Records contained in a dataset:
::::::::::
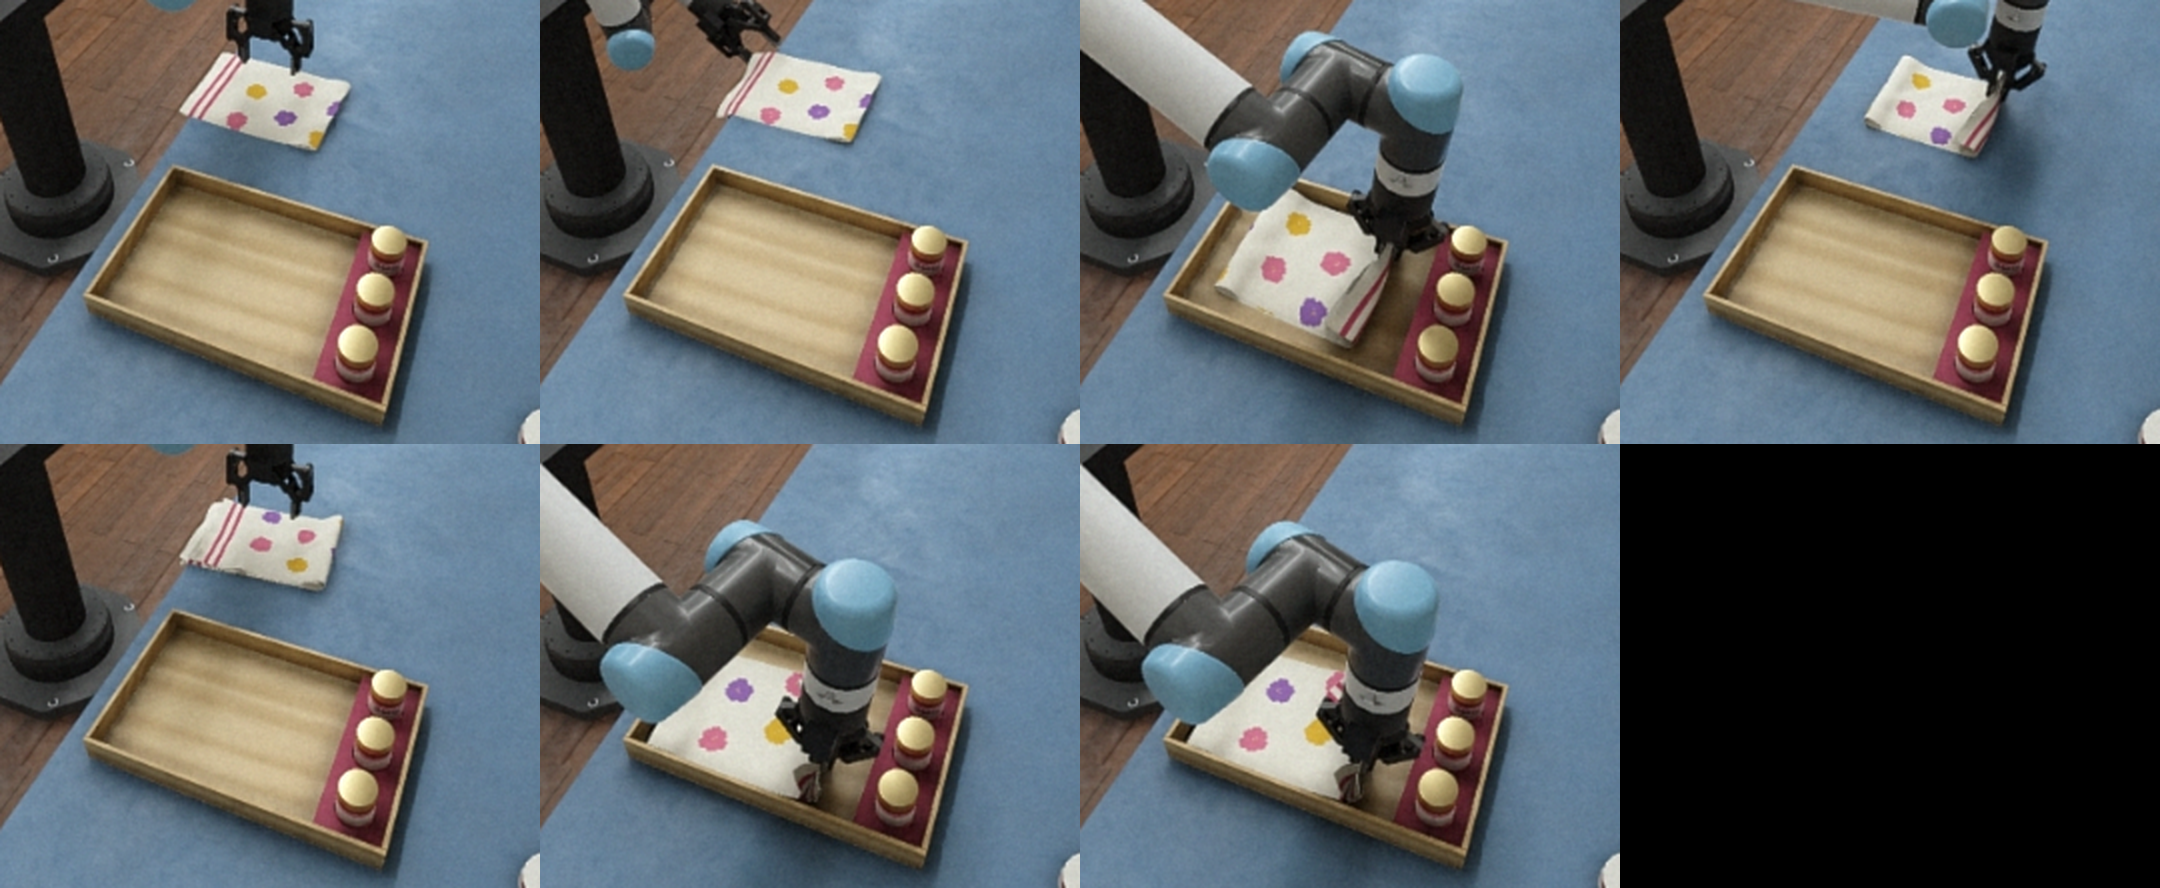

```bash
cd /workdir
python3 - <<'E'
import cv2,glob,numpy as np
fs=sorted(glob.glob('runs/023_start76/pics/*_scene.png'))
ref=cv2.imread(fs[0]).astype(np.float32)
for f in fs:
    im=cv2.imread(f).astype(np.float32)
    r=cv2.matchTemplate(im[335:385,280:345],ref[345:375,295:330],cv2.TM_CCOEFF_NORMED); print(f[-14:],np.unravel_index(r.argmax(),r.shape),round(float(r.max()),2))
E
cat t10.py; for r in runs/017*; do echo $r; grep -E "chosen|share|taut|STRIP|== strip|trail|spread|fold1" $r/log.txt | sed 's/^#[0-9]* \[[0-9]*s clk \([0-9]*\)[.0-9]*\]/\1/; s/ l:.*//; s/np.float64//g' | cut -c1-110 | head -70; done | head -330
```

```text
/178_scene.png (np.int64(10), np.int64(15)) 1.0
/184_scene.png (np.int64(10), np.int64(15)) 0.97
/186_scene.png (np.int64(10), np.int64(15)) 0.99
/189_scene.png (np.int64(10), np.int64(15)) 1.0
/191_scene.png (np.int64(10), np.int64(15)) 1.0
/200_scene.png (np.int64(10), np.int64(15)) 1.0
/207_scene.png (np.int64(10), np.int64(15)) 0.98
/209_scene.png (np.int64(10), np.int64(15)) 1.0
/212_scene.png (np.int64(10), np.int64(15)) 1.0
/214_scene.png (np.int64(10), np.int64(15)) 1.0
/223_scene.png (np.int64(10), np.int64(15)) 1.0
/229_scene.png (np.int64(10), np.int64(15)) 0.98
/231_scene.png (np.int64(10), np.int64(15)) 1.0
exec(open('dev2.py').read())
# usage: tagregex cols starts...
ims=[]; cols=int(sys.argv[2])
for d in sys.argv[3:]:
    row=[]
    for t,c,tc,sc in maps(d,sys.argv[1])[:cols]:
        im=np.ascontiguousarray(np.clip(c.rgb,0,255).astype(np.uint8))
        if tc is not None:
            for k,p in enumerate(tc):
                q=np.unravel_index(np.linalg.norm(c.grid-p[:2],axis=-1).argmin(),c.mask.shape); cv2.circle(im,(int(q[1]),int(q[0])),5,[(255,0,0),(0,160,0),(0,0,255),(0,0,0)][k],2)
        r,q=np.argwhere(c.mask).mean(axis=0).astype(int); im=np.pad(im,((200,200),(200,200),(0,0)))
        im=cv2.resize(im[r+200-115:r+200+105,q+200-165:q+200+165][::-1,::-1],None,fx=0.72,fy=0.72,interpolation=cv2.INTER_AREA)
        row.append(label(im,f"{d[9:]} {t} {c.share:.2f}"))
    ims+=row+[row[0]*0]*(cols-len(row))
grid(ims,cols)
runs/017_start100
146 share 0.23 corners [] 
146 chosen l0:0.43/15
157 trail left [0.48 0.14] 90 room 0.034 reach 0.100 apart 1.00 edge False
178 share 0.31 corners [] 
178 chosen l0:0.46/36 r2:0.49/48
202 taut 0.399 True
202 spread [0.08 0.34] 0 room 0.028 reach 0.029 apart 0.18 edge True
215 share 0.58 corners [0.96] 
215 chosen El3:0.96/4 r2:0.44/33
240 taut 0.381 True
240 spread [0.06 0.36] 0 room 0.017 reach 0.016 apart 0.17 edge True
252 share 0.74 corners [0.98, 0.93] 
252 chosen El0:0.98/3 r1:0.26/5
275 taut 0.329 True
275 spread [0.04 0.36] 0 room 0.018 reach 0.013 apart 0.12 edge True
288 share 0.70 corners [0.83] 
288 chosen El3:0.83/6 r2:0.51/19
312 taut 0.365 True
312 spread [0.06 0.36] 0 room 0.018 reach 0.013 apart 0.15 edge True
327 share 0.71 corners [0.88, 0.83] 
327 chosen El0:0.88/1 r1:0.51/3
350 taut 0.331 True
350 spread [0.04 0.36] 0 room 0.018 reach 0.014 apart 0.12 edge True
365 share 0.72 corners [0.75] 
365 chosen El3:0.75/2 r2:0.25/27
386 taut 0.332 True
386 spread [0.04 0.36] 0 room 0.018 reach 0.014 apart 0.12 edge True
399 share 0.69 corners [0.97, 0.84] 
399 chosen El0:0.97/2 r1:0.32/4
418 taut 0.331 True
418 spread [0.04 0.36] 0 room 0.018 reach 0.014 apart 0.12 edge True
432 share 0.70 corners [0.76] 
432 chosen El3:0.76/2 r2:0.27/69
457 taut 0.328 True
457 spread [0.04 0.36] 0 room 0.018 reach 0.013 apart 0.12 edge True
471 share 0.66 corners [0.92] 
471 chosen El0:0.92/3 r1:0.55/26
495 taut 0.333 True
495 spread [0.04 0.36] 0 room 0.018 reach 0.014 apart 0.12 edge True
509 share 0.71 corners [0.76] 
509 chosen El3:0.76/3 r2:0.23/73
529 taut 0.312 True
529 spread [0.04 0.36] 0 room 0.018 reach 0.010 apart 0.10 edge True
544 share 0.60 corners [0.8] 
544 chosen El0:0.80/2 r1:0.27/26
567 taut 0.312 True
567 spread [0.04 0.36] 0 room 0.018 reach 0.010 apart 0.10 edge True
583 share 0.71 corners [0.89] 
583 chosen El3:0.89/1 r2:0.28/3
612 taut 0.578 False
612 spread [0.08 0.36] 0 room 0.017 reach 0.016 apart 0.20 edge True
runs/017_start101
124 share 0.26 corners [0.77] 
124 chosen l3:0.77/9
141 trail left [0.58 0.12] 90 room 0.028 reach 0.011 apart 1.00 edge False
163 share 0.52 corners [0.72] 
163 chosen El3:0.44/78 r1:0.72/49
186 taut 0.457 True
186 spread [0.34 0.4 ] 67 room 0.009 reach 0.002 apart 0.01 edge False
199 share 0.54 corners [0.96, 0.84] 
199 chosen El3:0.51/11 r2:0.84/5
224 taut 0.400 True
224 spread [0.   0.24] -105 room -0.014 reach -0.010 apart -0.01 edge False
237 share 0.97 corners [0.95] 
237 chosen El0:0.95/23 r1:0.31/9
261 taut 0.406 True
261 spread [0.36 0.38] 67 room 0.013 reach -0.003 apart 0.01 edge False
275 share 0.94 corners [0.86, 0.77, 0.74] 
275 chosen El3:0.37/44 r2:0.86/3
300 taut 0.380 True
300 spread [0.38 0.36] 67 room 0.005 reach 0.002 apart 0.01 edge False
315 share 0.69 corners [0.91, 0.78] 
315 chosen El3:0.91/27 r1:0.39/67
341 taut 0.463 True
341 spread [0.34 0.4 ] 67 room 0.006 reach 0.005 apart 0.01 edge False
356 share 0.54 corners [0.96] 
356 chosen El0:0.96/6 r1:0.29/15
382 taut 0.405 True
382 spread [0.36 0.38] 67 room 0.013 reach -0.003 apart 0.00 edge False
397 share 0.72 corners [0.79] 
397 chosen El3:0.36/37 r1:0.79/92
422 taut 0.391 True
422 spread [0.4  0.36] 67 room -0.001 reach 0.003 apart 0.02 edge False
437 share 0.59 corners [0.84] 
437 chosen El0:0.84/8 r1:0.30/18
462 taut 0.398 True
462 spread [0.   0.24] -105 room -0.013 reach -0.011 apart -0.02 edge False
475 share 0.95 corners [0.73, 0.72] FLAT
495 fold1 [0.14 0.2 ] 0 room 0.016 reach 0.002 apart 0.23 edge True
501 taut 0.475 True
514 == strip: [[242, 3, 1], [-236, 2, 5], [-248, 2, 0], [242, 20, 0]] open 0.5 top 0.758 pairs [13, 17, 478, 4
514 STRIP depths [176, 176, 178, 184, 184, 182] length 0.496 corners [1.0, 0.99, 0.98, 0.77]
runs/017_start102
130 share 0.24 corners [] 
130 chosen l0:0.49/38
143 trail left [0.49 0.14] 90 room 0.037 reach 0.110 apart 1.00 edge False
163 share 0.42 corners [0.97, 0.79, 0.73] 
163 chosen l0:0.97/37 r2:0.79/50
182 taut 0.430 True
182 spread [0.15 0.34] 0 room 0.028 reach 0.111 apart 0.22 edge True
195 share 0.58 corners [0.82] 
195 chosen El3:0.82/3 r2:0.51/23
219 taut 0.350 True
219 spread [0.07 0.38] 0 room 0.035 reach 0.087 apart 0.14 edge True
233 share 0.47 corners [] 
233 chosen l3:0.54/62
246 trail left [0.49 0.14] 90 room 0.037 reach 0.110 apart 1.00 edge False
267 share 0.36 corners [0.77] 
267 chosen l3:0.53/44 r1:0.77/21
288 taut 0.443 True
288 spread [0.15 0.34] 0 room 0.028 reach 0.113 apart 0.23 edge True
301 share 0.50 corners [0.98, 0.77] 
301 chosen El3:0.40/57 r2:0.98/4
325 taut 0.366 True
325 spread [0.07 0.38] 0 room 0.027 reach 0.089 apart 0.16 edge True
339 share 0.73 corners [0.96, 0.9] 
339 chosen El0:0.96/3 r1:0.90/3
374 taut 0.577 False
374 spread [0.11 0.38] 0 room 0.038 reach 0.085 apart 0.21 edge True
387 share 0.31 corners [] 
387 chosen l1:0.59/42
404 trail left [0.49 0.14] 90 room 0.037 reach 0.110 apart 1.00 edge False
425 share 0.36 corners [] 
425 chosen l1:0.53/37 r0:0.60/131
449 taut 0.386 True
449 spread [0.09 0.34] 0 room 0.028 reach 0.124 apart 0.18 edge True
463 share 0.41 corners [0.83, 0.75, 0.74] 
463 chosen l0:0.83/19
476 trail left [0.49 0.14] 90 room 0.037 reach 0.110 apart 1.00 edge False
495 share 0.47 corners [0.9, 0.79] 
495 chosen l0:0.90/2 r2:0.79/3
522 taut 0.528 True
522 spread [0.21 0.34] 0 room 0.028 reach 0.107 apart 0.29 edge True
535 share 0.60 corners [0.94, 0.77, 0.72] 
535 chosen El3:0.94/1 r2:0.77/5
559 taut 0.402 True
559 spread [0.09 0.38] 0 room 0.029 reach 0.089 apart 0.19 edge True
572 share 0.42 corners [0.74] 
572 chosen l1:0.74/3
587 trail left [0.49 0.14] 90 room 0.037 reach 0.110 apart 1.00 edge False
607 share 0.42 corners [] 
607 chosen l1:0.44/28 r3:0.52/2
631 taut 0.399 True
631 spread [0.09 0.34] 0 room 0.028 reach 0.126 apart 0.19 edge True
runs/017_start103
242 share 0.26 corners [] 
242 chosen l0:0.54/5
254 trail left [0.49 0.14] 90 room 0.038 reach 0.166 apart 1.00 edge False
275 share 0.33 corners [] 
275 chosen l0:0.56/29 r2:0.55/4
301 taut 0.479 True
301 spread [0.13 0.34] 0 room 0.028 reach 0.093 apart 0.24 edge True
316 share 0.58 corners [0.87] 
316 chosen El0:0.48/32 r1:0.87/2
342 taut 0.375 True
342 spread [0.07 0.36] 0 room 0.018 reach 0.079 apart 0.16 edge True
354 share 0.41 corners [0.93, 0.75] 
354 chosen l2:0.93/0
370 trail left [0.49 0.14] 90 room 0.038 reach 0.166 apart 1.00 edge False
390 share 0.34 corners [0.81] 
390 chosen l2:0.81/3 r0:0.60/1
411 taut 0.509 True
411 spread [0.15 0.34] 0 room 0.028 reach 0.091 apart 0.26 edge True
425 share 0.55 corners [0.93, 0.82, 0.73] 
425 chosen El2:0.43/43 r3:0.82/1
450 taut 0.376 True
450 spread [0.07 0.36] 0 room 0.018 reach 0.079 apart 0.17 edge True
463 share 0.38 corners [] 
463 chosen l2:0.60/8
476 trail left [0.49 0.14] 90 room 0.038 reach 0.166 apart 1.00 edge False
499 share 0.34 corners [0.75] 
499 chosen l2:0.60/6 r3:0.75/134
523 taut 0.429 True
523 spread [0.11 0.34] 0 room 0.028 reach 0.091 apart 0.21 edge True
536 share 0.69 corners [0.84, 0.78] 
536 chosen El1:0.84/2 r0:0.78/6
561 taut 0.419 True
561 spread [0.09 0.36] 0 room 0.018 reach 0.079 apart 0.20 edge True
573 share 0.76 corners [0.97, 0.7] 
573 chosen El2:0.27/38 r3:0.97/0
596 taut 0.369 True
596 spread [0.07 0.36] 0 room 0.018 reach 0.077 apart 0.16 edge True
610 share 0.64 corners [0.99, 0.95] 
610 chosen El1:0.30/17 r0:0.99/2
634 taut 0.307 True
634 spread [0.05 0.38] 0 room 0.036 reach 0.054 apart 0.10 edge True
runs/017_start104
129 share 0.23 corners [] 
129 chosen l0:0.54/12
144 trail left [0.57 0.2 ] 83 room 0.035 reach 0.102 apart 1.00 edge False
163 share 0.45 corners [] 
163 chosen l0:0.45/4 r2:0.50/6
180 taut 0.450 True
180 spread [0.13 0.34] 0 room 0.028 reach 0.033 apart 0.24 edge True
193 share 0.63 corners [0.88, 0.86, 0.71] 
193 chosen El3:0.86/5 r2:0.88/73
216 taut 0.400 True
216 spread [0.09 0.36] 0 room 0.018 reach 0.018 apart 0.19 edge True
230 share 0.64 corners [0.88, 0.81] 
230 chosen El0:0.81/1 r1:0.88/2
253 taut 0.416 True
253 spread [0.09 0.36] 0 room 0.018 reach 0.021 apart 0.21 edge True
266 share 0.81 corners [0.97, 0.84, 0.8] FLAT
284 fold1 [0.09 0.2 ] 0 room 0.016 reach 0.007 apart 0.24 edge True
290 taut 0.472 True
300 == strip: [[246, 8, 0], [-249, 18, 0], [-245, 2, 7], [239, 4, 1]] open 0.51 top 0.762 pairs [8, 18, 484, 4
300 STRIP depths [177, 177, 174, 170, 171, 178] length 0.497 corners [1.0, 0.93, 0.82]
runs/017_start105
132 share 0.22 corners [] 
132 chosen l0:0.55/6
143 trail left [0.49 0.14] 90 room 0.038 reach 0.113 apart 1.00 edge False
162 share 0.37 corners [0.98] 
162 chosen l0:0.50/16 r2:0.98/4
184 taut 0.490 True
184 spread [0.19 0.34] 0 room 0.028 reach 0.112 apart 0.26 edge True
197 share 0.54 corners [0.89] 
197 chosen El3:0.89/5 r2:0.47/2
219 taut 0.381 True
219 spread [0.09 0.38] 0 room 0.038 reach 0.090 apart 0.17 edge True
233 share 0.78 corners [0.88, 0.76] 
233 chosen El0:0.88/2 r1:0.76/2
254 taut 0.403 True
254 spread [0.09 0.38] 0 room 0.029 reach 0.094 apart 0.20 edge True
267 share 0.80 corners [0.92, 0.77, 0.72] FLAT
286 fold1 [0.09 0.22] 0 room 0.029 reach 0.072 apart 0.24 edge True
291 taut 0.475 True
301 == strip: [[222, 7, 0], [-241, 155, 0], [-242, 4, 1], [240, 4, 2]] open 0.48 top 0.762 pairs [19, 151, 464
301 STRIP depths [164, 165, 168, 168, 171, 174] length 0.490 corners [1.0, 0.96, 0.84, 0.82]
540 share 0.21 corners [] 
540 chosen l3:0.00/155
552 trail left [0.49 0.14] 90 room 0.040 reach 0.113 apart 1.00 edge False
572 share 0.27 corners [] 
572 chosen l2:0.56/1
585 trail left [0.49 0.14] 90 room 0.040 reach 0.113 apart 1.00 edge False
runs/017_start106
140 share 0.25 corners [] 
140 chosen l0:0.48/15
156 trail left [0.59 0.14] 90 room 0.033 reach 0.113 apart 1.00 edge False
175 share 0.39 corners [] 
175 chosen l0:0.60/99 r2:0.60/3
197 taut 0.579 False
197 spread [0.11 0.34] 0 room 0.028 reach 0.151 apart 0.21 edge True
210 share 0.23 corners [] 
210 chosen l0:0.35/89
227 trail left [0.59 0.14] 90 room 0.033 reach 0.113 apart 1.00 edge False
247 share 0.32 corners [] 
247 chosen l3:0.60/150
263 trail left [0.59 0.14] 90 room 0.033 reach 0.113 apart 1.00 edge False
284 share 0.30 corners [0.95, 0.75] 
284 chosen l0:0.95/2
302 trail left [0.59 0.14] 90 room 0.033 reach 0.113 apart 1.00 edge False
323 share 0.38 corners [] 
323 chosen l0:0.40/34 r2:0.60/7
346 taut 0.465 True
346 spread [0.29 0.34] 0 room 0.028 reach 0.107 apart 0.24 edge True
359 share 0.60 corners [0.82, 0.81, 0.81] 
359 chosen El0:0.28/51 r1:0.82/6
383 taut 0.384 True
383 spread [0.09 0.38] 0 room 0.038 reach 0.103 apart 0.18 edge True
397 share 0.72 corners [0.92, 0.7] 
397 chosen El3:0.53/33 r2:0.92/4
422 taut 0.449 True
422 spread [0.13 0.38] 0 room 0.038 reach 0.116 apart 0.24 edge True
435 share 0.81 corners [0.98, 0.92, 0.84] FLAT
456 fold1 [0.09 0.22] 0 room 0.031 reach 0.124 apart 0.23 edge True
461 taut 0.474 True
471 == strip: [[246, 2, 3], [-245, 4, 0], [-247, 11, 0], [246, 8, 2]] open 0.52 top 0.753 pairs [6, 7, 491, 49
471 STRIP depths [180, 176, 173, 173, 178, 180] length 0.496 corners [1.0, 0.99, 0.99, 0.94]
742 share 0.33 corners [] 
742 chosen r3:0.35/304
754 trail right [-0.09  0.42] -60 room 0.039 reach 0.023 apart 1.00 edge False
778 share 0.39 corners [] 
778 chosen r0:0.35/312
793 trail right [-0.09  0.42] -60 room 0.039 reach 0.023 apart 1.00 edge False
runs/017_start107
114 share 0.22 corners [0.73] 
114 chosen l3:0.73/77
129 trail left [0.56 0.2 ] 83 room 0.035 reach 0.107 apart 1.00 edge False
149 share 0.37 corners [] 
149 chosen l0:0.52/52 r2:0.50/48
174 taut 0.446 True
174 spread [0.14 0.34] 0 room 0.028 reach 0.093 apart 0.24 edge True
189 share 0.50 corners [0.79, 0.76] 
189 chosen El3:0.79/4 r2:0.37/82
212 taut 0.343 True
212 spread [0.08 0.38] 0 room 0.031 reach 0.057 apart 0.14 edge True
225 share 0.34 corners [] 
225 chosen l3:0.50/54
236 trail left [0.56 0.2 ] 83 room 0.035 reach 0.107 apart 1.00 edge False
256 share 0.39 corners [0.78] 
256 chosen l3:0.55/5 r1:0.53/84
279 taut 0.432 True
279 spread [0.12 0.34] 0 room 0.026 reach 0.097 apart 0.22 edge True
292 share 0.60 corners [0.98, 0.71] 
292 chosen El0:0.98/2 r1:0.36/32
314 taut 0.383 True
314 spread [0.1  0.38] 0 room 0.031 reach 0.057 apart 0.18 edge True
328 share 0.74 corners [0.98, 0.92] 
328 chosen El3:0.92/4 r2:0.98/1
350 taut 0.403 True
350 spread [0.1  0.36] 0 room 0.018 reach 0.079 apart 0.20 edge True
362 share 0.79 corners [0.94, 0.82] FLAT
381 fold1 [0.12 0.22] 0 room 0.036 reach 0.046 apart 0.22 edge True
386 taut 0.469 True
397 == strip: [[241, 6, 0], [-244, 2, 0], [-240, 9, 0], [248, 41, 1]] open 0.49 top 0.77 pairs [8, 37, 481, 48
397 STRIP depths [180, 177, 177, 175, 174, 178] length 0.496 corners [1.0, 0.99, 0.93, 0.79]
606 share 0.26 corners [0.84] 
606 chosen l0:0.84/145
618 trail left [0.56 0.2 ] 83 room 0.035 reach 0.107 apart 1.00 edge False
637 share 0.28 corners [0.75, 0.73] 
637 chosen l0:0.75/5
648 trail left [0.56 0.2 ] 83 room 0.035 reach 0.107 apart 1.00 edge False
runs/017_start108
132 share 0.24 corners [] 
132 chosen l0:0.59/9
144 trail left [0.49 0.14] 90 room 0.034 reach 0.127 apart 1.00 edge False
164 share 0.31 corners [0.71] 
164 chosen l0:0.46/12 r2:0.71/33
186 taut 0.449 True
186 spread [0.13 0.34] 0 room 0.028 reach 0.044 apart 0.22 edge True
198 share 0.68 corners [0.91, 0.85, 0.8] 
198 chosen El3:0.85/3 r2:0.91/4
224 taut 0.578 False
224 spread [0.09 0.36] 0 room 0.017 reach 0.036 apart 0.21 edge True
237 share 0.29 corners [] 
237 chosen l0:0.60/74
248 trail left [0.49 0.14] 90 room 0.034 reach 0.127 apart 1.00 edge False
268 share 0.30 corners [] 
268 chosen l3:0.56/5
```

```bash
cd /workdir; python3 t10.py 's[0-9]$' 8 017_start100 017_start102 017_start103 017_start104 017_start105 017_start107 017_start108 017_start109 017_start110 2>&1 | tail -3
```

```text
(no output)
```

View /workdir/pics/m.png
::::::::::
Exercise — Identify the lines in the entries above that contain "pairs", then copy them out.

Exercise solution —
514 == strip: [[242, 3, 1], [-236, 2, 5], [-248, 2, 0], [242, 20, 0]] open 0.5 top 0.758 pairs [13, 17, 478, 4
300 == strip: [[246, 8, 0], [-249, 18, 0], [-245, 2, 7], [239, 4, 1]] open 0.51 top 0.762 pairs [8, 18, 484, 4
301 == strip: [[222, 7, 0], [-241, 155, 0], [-242, 4, 1], [240, 4, 2]] open 0.48 top 0.762 pairs [19, 151, 464
471 == strip: [[246, 2, 3], [-245, 4, 0], [-247, 11, 0], [246, 8, 2]] open 0.52 top 0.753 pairs [6, 7, 491, 49
397 == strip: [[241, 6, 0], [-244, 2, 0], [-240, 9, 0], [248, 41, 1]] open 0.49 top 0.77 pairs [8, 37, 481, 48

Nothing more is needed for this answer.